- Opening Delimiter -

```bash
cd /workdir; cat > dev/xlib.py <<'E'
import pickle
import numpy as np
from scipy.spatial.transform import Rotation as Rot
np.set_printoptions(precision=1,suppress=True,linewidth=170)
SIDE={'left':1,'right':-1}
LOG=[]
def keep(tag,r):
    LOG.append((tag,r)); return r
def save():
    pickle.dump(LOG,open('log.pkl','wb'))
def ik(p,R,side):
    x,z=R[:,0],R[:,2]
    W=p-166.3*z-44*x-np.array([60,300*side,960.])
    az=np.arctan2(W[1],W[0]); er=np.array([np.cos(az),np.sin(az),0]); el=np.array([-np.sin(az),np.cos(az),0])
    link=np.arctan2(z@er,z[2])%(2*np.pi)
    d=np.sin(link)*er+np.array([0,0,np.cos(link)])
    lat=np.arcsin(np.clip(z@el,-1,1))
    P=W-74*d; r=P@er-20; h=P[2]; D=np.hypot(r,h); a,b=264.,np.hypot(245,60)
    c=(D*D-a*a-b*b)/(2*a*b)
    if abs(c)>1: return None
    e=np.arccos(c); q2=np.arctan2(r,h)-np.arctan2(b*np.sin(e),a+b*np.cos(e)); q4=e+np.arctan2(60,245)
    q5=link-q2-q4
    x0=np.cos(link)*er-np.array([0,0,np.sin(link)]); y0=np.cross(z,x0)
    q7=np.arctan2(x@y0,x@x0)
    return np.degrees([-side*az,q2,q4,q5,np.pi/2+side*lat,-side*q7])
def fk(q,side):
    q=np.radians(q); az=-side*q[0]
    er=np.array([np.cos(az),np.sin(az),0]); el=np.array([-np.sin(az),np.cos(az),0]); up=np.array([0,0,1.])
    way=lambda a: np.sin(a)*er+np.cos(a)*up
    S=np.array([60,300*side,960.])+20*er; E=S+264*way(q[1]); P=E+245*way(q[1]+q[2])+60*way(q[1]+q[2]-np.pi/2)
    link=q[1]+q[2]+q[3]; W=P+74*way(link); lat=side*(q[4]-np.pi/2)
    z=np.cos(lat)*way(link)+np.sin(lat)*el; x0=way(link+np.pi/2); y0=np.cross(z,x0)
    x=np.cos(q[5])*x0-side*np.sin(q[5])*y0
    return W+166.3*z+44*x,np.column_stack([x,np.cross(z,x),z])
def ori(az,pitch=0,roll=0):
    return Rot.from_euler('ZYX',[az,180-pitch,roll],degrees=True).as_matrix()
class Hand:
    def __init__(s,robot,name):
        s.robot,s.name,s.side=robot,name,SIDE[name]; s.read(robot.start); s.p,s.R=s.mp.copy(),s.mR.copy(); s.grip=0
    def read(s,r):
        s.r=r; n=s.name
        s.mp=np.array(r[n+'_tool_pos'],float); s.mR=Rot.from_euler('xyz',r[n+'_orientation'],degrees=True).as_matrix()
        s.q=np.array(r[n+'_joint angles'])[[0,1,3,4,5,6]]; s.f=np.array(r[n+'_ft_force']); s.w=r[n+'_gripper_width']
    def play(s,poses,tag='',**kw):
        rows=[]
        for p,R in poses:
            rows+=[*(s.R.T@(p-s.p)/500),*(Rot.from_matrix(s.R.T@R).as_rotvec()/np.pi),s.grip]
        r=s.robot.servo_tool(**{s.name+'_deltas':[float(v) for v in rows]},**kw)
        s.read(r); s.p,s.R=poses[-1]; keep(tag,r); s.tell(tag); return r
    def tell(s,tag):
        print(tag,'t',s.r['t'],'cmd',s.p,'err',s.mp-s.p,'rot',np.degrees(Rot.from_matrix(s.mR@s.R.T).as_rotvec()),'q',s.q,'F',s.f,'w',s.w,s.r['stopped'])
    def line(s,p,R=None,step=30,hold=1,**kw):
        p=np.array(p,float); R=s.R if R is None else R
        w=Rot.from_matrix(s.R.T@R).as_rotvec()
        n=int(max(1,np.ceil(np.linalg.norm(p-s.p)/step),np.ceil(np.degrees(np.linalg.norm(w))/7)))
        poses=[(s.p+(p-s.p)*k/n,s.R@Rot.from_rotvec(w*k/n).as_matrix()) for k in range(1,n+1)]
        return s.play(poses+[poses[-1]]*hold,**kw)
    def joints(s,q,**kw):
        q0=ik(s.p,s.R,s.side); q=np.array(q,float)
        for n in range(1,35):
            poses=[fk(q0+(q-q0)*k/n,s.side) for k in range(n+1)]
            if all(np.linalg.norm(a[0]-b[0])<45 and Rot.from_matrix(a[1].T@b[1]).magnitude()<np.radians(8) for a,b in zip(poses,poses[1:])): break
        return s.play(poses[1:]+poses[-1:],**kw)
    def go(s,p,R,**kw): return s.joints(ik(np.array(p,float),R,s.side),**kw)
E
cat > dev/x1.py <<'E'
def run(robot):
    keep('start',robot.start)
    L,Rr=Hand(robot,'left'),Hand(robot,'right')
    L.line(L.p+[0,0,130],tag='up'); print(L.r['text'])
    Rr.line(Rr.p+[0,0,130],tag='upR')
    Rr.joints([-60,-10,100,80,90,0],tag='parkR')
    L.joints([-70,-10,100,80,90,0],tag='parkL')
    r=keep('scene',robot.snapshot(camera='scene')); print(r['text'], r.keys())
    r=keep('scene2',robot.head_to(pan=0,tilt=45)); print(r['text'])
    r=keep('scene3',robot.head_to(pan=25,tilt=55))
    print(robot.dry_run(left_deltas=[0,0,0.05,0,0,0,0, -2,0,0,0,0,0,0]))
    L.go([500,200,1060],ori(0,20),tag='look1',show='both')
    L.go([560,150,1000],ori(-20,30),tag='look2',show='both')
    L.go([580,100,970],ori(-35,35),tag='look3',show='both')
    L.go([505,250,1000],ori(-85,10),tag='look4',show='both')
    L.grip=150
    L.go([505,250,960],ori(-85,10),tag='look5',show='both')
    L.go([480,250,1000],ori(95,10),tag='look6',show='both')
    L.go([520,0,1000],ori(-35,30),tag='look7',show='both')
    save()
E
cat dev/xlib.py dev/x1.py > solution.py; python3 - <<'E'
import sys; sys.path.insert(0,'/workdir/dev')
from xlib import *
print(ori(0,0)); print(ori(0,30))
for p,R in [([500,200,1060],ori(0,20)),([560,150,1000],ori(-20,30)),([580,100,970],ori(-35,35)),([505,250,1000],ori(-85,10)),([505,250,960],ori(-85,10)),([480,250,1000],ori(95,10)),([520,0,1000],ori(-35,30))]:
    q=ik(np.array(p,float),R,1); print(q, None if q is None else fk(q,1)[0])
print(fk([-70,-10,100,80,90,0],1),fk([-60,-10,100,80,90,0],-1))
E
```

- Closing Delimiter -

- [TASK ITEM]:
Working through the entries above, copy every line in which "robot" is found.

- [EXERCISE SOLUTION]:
    def __init__(s,robot,name):
        s.robot,s.name,s.side=robot,name,SIDE[name]; s.read(robot.start); s.p,s.R=s.mp.copy(),s.mR.copy(); s.grip=0
        r=s.robot.servo_tool(**{s.name+'_deltas':[float(v) for v in rows]},**kw)
def run(robot):
    keep('start',robot.start)
    L,Rr=Hand(robot,'left'),Hand(robot,'right')
    r=keep('scene',robot.snapshot(camera='scene')); print(r['text'], r.keys())
    r=keep('scene2',robot.head_to(pan=0,tilt=45)); print(r['text'])
    r=keep('scene3',robot.head_to(pan=25,tilt=55))
    print(robot.dry_run(left_deltas=[0,0,0.05,0,0,0,0, -2,0,0,0,0,0,0]))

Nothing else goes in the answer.